PermalinkPermalink 21.02.11 @ 12:00



Comentário de: Fabio R.

Ok, na prática, é preciso dizer:
1. professores devem pensar sobre isso e fazer escolhas. Ao contrário de grande parte deles, como os da série Everybody Hates Chris e, claro, das novelas do Manuel Carlos.
2. O ponto não é deixar de ler Lobato, mas não canonizá-lo. É preciso justamente discutir em vez de varrer pra baixo do tapete.
Mais itens?

PermalinkPermalink 21.02.11 @ 12:02



Comentário de: Alex Castro Email

Mas isso não tira a grandeza da obra.

Nao, nao tira, mas a torna imprópria pra sala de aula.

PermalinkPermalink 21.02.11 @ 12:03



Comentário de: Shlomo

Realmente acho que o racismo em Lobato é um tema superestimado. Assim como é superestimada a bondade da Emília.

Falando apenas do Sítio de Pica-Pau Amarelo:

Emília, "se" fosse uma criança de verdade, seria uma criança terrível! Muito maleducada, desobediente, tem ótimas ideias, mas aprende muito devagar. Não dá atenção ao que dizem os adultos, não se interessa por aprender. Acha que mentir é "escrever a própria bibliografia".

O fato de ela ser racista é só uma das coisas erradas que ela faz.

Errado é dizer às crianças que elas devem imitar Emília. Não tem nada a ver com "contexto". Tem, sim, a ver com como entregamos textos para as crianças lerem.

Racista era Machado de Assis, que nasceu negro, viveu mulato e morreu branco.

PermalinkPermalink 21.02.11 @ 14:27



Comentário de: aiaiai

o problema carol não é como você, a sua família e a sua filha contextualizaram Lobato. O problema é como a criança negra vai receber a informação racista.
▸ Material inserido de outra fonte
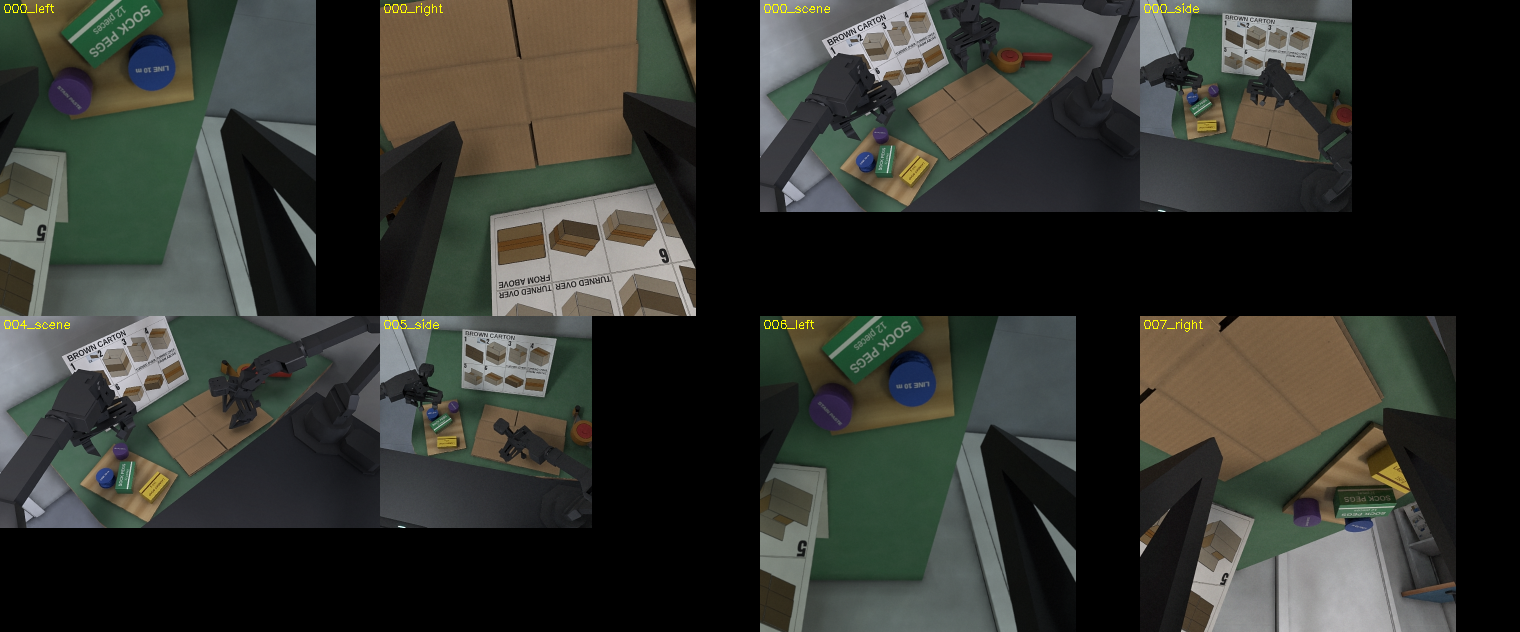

Vc não acha que é direito dela não ter que ler a personagem mais "querida" da literatura infantil brasileira - a emília - chamá-la de carvão, macaca, etc?
se sua filha fosse negra você leria isso para ela?

Você gostaria que sua filha negra tivesse que ler isso na sala de aula?

Você gostaria que o amiguinho branco da sua filha negra depois de ler isso a chamasse de macaca?


PermalinkPermalink 21.02.11 @ 14:28



Comentário de: Aline Rodrigues Imercio · http://tudoaquiloquetefazpensar.blogspot.com/

Realmente não acho correto sair julgando
os contos de Lobato e incriminando ele por ser
racista. Na época em que ele escreveu e tantos
outros também escreveram, a questão do racismo
era pouquissimo discutida. Ótimo Blog!

PermalinkPermalink 21.02.11 @ 16:28




temos de pegar leve com o grande José Bento;
afinal, alem de um grande escritor - dos
maiores do país - era também:
1- paulista
2- advogado
3- fazendeiro
quer dizer; podia ser bem pior.

PermalinkPermalink 21.02.11 @ 18:15




Acho que tanto quem esta a favor como quem esta contra o JBML nao o leu: senão saberia que
ele nao poupa ninguem em seus escritos;
médicos, padres,professores, intelectuais, politicos, funcionariso publicos, policia, burgueses
fazendeiros, jornalistas... quer dizer; todos
os parasitas e picaretas que nunca deixaram
o país virar um lugar decente.
Mas ele bate especialmente nos médicos; é so ler seus contos.

PermalinkPermalink 21.02.11 @ 18:26



Comentário de: Ana

Alex, concordo com o seu texto -os professores é que devem pensar quais livros trabalhar em sala de aula- mas se bem me lembro essa discussão toda começou com a idéia de adequarem os livros de Monteiro Lobato às ideias de hoje, tal qual as trocas feitas nos livros de Mark Twain nos EUA. E ai eu discordo.

O problema que vejo com dar os livros com uma linguagem atualizada é que perdemos a historicidade da coisa, e como contou a Mari W, já temos muito problema com a falta de noção histórica dos alunos. Se adequamos tudo ao pensamento moderno, as pessoas crescem com a sensação que tudo sempre foi da mesma forma, e se sempre foi assim, nada pode ser mudado, tudo deve permanecer igual.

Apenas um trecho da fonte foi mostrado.